Кенстридж с удивлением уставился на собственное отражение в послушно материализовавшемся зеркале. Видимо, эту роль теперь предполагается исполнять ему самому.

Так.

Кенстридж решительным жестом распахнул люк, с головой, как в прорубь, погружаясь в обступившее его человеческое море. Четырёхлетняя старшая внучка тут же с воплями унеслась за чужие спины, не реагируя на посулы «поздороваться с дедушкой». Отовсюду лезли приветственно обниматься, поздравляли. На все здравицы Кенстридж уверенно отвечал, ни разу, вроде бы, никого не перепутав и ни разу не повторившись. Оказалось, ближе к вечеру на поляне между новым с иголочки домиком для молодой матери и главным цветником обещана вечеринка. Элизабет. Её штучки. Ладно, мы ещё пообщаемся, мирно, но с намёком на неглубоко закопанные болеодорас войны.

А пока, осталось у Кенстриджа ещё одно, последнее дело.

И тогда можно начинать жизнь вольной птицы.

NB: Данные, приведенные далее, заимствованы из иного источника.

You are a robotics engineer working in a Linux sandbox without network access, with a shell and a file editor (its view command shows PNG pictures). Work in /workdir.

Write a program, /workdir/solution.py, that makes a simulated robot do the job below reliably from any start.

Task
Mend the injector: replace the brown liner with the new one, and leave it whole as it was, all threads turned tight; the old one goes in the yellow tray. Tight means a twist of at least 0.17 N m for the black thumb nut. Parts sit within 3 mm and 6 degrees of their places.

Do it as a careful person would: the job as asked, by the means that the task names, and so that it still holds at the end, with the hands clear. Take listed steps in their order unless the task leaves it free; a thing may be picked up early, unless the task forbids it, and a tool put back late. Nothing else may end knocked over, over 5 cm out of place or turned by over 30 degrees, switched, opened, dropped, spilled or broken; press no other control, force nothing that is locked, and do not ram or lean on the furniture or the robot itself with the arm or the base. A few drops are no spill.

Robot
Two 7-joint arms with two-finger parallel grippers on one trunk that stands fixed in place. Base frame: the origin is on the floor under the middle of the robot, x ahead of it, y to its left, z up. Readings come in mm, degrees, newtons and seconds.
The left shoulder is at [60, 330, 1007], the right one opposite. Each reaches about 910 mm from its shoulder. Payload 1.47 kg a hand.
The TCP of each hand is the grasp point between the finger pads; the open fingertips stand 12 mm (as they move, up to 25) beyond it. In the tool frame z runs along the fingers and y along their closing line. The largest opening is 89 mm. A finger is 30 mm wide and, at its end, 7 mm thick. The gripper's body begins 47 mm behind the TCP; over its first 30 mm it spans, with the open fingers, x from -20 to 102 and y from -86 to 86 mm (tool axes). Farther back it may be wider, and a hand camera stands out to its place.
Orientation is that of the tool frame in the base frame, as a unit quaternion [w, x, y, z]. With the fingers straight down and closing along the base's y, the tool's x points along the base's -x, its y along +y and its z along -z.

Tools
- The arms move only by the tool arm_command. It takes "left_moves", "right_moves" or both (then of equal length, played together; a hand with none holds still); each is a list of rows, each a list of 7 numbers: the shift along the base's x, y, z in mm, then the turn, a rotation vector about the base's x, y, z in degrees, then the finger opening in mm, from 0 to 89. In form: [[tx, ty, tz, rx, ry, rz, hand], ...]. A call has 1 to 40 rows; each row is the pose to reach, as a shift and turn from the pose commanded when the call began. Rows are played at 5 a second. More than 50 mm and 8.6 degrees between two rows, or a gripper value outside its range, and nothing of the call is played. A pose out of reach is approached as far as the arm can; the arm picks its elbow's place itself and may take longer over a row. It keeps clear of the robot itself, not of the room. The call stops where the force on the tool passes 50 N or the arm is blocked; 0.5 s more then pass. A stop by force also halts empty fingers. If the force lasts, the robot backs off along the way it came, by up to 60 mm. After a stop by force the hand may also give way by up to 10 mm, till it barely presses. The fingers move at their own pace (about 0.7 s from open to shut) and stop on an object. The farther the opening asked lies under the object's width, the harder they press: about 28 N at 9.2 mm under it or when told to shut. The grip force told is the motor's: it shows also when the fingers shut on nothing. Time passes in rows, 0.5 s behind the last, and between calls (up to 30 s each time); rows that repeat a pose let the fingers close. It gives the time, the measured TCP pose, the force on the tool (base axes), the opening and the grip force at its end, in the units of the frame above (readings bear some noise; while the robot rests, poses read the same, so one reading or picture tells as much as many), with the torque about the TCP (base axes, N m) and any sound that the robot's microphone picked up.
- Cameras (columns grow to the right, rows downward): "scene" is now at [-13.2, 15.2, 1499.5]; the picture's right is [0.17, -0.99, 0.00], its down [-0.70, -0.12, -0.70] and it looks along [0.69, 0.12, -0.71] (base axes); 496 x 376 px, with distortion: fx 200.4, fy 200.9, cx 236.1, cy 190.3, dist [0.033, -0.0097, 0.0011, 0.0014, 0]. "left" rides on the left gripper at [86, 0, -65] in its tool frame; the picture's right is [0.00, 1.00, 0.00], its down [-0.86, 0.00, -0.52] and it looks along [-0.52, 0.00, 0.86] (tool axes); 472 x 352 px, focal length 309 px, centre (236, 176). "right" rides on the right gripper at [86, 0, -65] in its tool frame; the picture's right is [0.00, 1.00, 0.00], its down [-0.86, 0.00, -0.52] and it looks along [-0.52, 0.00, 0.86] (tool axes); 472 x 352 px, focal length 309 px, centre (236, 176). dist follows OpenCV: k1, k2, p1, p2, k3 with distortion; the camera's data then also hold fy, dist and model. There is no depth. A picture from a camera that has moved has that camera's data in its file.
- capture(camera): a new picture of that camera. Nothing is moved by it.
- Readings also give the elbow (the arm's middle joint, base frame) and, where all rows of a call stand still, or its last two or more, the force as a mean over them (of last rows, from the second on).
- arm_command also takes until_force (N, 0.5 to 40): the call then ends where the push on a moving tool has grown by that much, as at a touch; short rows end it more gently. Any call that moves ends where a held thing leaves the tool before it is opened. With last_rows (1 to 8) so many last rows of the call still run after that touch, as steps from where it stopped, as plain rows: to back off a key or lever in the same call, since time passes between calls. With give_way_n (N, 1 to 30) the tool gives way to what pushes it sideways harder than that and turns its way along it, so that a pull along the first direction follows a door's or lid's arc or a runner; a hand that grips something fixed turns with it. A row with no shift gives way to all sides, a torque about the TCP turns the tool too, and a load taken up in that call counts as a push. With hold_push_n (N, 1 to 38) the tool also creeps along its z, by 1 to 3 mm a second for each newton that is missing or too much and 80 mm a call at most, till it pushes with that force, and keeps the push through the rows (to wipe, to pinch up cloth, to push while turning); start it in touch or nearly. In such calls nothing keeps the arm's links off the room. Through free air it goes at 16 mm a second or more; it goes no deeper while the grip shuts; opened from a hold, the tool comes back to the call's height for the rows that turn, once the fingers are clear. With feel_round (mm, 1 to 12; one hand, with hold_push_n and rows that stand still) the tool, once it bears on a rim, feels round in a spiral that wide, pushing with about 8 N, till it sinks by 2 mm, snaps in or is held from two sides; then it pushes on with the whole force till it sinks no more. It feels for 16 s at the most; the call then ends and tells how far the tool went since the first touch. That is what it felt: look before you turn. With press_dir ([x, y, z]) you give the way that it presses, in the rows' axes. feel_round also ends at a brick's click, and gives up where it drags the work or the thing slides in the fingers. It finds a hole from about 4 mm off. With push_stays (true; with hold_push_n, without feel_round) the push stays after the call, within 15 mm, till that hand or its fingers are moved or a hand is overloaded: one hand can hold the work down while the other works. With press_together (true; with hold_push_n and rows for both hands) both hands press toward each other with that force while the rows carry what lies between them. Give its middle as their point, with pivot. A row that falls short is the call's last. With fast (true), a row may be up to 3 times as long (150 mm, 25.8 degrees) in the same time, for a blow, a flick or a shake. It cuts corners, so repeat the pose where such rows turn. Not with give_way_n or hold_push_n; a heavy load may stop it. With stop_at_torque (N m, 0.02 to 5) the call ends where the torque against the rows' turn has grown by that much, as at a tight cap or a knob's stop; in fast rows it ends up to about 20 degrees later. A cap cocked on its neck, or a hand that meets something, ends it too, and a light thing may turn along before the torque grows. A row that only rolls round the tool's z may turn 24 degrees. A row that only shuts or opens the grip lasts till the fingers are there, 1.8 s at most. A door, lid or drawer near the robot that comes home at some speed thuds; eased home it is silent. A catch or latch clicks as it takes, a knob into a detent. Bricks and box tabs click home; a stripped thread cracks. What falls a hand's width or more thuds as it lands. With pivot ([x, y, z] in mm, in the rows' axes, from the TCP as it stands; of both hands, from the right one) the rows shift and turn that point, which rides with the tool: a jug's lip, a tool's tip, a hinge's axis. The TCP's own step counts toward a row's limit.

Когда первую приветственную суматоху удалось усмирить, Кенстридж тут же воспользовался случившейся паузой, чтобы ускользнуть в свой личный флигель, который был надёжно ограждён от незваных и самое главное званых гостей личным кодом, и потому дожидался хозяина в неприкосновенности, пыли и тишине.

Там он раньше работал, теперь, видимо, там он будет и отдыхать.

Но сперва нужно отдать этой работе последний долг.

Он держал это письмо про запас, несколько раз порываясь распечатать, но всё не находя достойного момента. Больше тянуть не имело никакого смысла. Пусть там, за дверью, продолжается бардак, здесь он привычно усядется в задвинутое в самый угол кресло, и активирует до боли знакомую эрвэ-панель.

Забавно, но Кенстридж ни разу не слышал голоса Ковальского. Все эти годы инвестигейтор привычно оперировал расшифровками переговоров и опять же текстовыми отчётами. Если напрячься, можно вспомнить лицо «Небесного гостя», но голос, как сейчас выяснялось, до сих пор оставался для него загадкой.

Он отнюдь не упирал на металлические командирские нотки, хотя и не мямлил тоном гражданского человека. Он просто говорил, что должен был сказать, интонациями вполне будничными, не лишёнными театральных обертонов, но и ничуть не позёрскими. Будто это не было первым и последним сообщением лично ему, инвестигейтору Кенстриджу, единственному в Галактике человеку, который знал Ковальского лучше его самого. Обычное письмо, по делу серьёзному, но не судьбоносному.

Всё, что нужно было решить, они двое решили задолго до даты, что стояла в подписи документа. А значит, всё это нужно было просто проговорить напоследок, придавая всей этой печальной истории чувство завершённости.

Ковальский рассказывал о тех критических часах, которые Кенстридж провёл сначала в попытках докопаться до сути, а потом в ожидании приговора.

Он рассказывал о том, чего не прочитаешь в отчётах, он рассказал, чего этот вынесенный в итоге приговор стоил лично ему, как человеку, как другу, как Капитану, как Кандидату.

Да, он спел вместе с Симахом Нуари свою первую и последнюю Песню Глубин на той безымянной планете, кладя самую свою суть Кандидата на алтарь победы, которая в тот день стала синонимом жизни и будущего для всех его солдат. А потому он не колебался ни секунды.